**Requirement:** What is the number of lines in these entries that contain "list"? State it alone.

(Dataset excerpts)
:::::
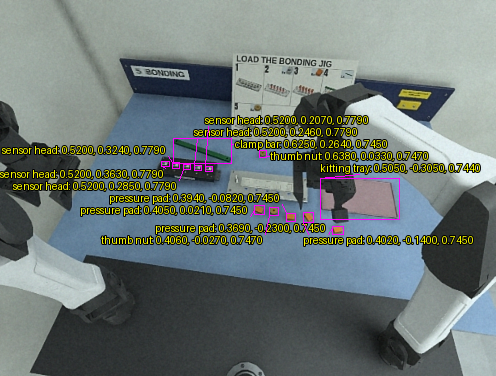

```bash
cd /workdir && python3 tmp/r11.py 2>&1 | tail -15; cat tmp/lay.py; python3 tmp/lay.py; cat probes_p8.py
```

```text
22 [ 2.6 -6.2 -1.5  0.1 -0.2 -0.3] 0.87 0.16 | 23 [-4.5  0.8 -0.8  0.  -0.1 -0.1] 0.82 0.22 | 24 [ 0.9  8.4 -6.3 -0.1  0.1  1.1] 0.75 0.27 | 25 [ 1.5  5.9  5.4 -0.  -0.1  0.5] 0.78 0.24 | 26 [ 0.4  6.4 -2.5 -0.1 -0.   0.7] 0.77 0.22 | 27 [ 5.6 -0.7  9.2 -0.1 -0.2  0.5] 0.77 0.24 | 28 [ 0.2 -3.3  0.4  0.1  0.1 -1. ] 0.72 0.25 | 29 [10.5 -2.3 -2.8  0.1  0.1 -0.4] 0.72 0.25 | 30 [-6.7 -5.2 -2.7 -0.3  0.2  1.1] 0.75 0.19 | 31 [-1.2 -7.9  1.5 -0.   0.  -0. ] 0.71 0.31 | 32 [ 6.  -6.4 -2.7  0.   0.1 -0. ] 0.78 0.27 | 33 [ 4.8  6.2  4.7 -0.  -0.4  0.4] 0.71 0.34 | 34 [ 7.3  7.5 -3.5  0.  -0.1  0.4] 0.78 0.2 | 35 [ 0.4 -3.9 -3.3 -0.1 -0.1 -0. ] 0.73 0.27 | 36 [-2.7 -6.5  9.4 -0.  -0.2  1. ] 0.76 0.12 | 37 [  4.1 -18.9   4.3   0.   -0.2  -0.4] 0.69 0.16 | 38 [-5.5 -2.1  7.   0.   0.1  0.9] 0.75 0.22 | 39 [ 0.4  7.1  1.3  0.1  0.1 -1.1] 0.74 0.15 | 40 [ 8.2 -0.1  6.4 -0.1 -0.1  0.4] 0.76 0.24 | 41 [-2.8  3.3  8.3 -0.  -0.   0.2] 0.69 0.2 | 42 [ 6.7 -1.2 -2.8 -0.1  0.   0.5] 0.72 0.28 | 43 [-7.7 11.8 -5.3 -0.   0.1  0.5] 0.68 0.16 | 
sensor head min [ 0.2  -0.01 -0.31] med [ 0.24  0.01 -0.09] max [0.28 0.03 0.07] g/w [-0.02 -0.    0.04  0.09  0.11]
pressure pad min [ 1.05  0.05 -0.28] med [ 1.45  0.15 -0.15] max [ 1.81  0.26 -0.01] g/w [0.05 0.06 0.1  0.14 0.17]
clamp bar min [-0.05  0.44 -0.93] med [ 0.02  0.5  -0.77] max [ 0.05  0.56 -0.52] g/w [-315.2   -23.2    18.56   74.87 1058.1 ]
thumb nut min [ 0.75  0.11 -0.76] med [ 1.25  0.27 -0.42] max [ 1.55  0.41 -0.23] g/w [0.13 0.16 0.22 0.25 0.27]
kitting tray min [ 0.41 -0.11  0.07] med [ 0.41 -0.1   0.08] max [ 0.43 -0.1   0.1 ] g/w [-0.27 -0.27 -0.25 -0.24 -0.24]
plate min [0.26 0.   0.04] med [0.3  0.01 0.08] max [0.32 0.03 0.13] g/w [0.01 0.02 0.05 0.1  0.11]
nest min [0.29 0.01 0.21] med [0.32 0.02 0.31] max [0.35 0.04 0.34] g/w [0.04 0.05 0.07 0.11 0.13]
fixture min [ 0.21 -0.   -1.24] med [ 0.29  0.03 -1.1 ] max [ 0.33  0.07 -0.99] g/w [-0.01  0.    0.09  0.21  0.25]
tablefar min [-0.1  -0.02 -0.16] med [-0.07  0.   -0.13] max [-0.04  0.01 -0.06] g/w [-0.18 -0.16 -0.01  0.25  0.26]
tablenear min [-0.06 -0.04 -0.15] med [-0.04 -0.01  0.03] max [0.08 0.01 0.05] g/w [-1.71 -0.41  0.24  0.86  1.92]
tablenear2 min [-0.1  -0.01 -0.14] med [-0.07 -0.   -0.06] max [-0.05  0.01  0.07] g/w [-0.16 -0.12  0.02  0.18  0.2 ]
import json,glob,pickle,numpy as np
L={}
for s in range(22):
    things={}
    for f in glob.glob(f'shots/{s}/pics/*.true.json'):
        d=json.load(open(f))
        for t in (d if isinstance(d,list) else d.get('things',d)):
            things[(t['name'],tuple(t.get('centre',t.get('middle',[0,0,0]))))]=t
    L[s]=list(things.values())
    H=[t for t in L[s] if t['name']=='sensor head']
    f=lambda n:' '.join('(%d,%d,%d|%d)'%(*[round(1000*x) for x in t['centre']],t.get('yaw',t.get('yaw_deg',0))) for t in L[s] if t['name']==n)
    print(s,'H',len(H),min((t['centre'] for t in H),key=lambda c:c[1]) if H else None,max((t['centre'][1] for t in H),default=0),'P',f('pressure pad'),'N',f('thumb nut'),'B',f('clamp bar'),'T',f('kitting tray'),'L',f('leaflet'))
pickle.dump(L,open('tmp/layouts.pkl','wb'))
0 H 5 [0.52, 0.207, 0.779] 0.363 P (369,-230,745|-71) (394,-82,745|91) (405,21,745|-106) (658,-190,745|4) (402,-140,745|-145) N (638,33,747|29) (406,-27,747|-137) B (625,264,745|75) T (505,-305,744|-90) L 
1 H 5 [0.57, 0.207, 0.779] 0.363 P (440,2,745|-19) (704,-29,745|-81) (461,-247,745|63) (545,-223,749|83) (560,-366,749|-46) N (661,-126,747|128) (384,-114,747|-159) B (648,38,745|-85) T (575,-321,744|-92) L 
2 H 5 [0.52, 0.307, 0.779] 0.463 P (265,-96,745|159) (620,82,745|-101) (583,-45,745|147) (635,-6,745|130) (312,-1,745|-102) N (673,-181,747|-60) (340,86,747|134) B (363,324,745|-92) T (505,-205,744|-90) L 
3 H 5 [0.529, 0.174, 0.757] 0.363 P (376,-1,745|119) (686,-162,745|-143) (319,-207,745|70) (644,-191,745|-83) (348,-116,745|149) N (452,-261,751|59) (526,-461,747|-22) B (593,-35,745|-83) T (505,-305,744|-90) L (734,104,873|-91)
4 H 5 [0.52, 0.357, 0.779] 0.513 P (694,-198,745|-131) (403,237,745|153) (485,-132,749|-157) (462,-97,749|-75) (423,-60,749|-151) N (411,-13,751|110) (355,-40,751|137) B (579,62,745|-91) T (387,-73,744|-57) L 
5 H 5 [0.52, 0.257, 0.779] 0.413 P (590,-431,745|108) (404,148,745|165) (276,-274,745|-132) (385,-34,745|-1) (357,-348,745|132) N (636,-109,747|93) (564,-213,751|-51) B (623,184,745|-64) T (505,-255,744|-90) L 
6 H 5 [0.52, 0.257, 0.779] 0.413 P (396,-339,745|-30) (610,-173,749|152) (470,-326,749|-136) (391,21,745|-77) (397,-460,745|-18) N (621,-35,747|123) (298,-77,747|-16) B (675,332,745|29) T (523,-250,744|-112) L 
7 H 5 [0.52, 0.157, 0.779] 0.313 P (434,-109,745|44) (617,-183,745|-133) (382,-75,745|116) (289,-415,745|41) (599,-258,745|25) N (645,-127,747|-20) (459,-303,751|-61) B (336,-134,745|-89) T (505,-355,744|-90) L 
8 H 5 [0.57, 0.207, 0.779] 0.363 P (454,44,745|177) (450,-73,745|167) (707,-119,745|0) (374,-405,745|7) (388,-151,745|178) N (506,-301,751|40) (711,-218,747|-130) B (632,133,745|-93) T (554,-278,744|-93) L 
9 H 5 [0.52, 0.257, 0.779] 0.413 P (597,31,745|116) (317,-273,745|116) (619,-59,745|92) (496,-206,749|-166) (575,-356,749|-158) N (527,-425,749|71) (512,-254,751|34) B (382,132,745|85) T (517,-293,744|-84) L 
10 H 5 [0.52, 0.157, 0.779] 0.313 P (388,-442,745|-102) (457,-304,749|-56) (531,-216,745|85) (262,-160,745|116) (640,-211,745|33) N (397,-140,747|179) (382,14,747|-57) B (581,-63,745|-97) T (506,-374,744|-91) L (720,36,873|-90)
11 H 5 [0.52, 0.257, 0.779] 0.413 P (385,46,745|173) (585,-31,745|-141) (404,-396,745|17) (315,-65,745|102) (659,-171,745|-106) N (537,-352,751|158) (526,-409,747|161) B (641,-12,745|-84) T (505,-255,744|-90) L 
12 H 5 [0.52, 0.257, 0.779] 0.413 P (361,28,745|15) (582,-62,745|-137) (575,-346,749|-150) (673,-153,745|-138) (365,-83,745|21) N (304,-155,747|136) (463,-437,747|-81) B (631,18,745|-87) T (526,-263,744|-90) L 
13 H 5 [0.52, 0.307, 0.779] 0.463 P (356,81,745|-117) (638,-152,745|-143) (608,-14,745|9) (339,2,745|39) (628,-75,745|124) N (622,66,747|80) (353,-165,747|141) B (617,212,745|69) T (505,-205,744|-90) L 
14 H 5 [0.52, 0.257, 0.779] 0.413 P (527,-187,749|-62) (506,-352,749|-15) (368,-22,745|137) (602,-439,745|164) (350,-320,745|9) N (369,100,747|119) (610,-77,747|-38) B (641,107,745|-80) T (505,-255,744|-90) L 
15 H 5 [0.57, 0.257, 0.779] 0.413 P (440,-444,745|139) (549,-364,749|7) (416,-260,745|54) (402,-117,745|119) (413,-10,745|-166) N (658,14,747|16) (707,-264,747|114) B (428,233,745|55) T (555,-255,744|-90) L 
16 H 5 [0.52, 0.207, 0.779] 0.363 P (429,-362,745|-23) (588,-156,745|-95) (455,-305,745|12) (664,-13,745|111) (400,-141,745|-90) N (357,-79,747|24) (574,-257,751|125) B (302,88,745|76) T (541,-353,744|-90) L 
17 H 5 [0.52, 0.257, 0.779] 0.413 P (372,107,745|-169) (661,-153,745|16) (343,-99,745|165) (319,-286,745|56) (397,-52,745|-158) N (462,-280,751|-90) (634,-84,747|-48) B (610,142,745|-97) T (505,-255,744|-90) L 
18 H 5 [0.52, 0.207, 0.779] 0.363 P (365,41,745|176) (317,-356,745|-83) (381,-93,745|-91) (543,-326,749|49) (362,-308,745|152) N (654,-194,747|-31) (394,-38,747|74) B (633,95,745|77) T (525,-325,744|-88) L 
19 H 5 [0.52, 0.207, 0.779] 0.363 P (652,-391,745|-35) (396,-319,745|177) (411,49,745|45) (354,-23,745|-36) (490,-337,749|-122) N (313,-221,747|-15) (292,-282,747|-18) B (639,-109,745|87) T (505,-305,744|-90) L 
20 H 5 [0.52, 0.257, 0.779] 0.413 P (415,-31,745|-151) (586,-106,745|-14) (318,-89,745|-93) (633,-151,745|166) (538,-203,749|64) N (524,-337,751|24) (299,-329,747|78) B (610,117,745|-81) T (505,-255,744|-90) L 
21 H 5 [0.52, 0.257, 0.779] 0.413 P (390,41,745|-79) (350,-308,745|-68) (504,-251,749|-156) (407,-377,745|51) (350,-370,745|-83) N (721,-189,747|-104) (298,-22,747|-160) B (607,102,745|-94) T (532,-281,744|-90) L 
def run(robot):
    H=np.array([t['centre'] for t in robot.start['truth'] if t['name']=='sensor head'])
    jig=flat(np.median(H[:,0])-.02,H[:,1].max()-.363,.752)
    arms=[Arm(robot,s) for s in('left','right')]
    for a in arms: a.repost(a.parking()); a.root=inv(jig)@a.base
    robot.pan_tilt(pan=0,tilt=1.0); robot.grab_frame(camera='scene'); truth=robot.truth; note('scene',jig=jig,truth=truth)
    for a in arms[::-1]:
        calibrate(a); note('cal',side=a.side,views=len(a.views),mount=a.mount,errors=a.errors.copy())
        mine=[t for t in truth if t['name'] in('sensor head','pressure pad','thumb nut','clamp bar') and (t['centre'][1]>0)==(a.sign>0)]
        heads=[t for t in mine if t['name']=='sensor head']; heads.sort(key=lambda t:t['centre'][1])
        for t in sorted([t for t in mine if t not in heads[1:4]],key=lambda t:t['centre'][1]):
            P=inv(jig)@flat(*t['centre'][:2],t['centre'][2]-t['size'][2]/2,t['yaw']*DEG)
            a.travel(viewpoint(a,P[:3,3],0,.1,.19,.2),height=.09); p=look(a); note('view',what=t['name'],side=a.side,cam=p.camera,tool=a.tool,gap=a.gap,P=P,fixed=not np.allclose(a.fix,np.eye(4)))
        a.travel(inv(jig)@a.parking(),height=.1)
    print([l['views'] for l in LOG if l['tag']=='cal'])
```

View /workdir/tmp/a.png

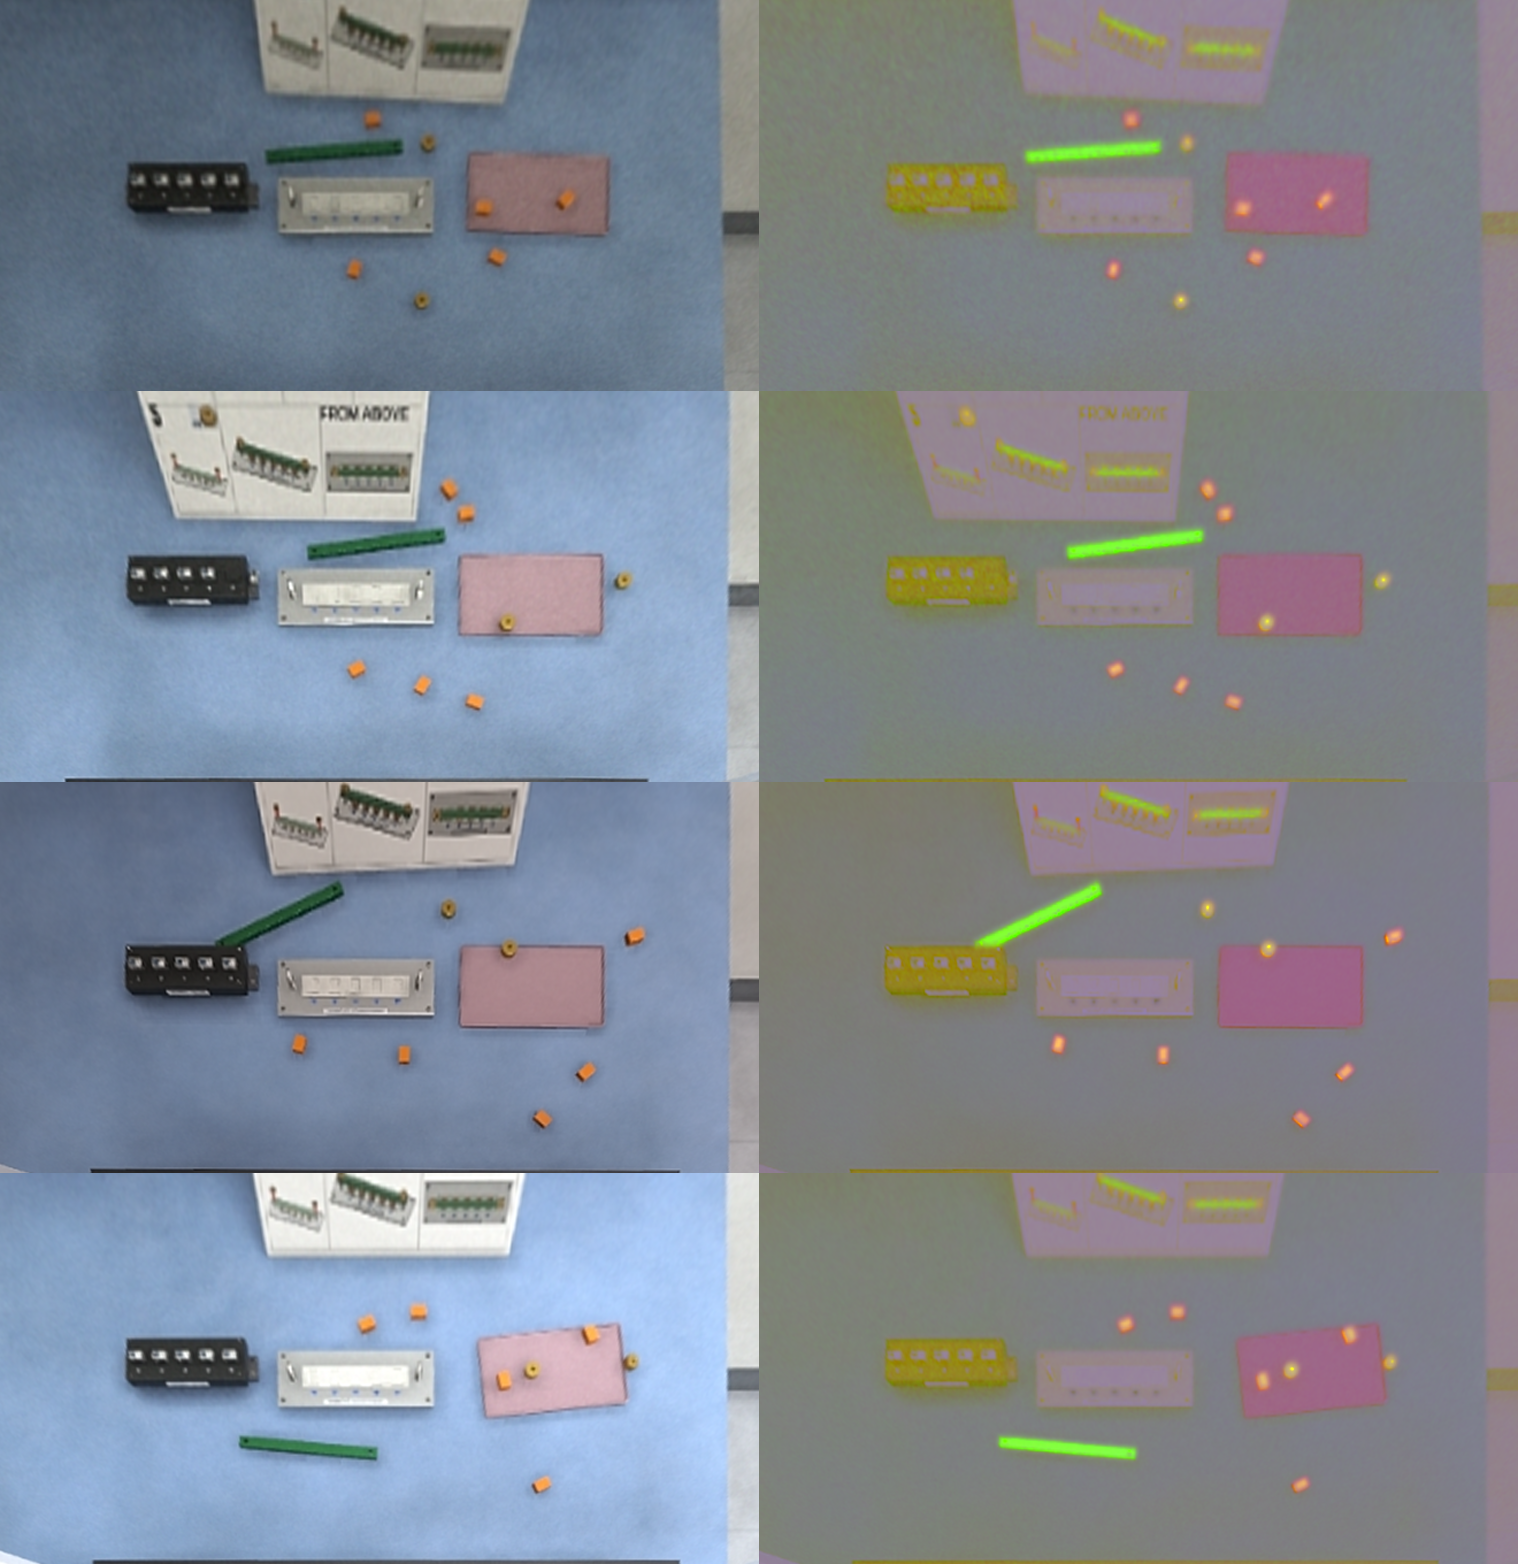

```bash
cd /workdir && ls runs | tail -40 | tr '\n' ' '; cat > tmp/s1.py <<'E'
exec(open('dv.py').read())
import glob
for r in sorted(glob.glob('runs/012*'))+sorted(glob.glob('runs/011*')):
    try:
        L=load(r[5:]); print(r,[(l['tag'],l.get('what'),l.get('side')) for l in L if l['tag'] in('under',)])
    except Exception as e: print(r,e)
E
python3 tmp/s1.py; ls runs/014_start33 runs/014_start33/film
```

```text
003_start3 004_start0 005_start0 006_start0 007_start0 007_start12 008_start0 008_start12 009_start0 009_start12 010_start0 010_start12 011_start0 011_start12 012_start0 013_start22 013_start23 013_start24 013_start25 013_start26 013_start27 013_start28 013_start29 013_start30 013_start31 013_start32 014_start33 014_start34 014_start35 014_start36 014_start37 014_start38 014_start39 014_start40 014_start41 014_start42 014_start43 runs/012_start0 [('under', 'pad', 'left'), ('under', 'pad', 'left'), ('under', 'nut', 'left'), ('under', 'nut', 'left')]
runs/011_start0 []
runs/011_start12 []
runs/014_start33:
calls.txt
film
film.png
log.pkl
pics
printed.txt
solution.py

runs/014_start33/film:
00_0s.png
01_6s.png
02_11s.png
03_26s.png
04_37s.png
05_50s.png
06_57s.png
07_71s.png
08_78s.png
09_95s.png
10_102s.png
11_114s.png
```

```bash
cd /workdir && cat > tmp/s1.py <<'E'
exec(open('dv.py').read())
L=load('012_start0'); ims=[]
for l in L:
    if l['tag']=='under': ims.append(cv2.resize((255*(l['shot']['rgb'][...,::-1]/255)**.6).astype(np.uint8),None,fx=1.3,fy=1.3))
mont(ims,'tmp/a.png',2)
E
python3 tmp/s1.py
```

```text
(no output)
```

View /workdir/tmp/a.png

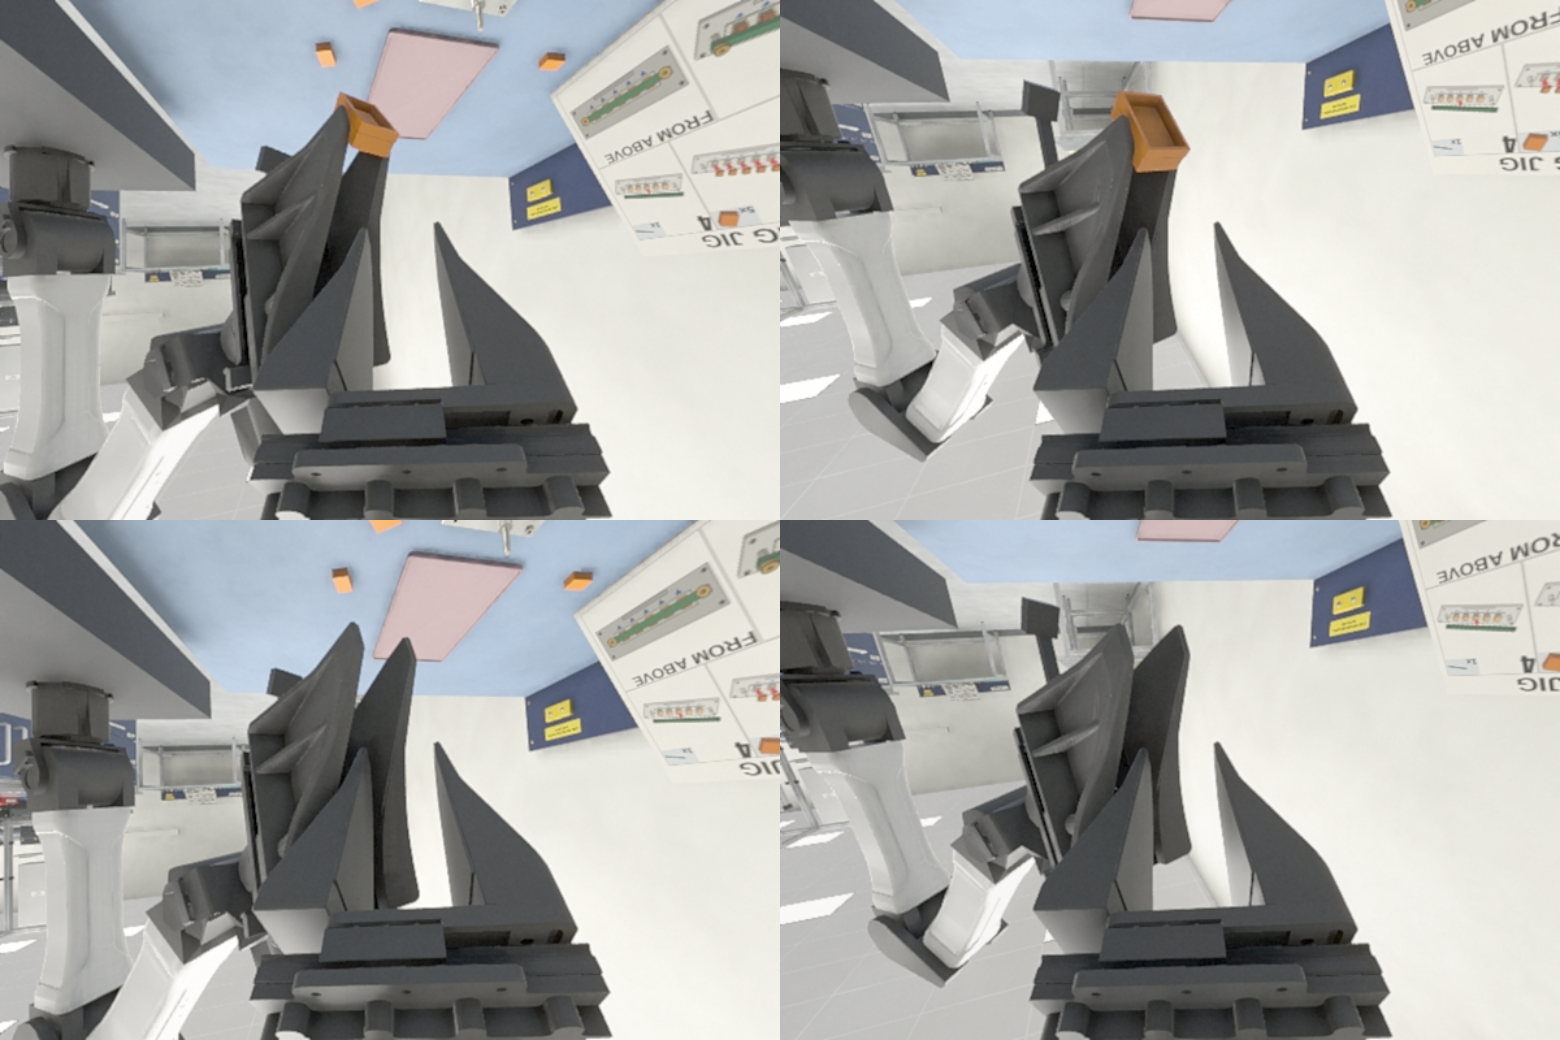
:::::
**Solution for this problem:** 2